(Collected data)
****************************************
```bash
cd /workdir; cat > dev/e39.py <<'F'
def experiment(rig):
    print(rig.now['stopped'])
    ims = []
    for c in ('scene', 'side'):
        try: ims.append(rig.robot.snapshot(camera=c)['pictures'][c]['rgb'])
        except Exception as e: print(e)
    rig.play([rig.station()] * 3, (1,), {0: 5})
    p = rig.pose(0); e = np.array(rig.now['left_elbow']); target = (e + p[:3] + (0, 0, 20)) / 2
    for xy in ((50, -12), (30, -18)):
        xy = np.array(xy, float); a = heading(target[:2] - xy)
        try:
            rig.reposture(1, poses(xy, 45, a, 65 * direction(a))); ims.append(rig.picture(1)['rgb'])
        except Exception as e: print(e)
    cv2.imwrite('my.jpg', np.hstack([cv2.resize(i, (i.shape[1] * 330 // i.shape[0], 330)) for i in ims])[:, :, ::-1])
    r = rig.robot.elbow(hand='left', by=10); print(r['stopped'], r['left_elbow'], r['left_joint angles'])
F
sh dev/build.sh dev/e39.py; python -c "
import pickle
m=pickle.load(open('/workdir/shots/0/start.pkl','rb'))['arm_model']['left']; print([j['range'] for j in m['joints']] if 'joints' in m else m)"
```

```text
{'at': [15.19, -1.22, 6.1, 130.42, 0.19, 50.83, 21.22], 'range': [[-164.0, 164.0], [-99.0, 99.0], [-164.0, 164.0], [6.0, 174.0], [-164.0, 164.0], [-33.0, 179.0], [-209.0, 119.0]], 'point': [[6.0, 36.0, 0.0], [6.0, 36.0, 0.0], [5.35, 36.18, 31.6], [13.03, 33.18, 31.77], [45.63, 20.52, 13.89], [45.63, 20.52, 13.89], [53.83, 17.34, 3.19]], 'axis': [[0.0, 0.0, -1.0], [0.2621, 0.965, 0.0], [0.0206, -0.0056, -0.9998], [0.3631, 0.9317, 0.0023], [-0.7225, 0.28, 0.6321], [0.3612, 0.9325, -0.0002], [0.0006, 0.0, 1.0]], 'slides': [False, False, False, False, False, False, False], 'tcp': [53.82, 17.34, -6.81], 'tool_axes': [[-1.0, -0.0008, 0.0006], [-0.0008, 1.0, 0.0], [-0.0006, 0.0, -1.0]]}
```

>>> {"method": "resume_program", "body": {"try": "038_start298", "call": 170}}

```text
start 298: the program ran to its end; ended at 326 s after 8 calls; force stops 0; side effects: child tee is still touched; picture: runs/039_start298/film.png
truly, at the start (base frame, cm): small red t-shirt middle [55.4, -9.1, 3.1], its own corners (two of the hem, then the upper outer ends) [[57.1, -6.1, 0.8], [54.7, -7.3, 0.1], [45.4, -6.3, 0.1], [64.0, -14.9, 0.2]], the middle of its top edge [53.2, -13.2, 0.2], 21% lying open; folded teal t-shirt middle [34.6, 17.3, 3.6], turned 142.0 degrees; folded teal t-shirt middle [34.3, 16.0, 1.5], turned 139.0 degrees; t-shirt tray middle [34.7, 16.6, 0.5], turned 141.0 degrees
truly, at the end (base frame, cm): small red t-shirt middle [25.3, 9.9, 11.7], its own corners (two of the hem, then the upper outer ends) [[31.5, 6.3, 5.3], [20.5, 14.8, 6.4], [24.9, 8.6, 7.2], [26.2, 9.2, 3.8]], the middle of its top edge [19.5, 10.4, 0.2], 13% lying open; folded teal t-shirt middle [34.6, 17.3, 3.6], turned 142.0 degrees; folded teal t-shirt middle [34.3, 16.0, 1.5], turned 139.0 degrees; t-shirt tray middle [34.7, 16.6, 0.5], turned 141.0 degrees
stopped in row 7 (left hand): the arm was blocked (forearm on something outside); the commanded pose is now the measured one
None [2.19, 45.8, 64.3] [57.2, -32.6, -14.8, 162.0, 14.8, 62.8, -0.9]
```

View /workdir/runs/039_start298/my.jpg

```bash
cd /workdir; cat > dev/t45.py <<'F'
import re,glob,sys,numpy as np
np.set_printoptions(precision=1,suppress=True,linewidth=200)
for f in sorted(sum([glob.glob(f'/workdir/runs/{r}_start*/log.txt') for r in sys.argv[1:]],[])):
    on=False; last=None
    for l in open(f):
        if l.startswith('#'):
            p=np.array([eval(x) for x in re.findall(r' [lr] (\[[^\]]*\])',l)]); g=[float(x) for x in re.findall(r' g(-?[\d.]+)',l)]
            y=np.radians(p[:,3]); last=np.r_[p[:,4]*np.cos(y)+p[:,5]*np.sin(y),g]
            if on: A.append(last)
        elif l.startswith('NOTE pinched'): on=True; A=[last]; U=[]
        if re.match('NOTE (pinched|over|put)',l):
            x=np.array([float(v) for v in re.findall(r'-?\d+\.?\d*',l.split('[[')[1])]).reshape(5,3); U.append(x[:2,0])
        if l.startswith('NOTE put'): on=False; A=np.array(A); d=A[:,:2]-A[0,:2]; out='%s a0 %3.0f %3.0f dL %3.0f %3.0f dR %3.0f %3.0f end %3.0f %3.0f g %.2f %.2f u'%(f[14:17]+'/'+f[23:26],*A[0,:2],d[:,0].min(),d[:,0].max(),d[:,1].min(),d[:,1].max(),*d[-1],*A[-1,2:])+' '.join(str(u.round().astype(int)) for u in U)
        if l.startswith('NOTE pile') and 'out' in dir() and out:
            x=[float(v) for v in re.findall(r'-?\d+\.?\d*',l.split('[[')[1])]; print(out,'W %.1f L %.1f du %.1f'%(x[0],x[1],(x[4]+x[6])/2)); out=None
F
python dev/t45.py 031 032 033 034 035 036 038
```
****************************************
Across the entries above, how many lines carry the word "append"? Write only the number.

4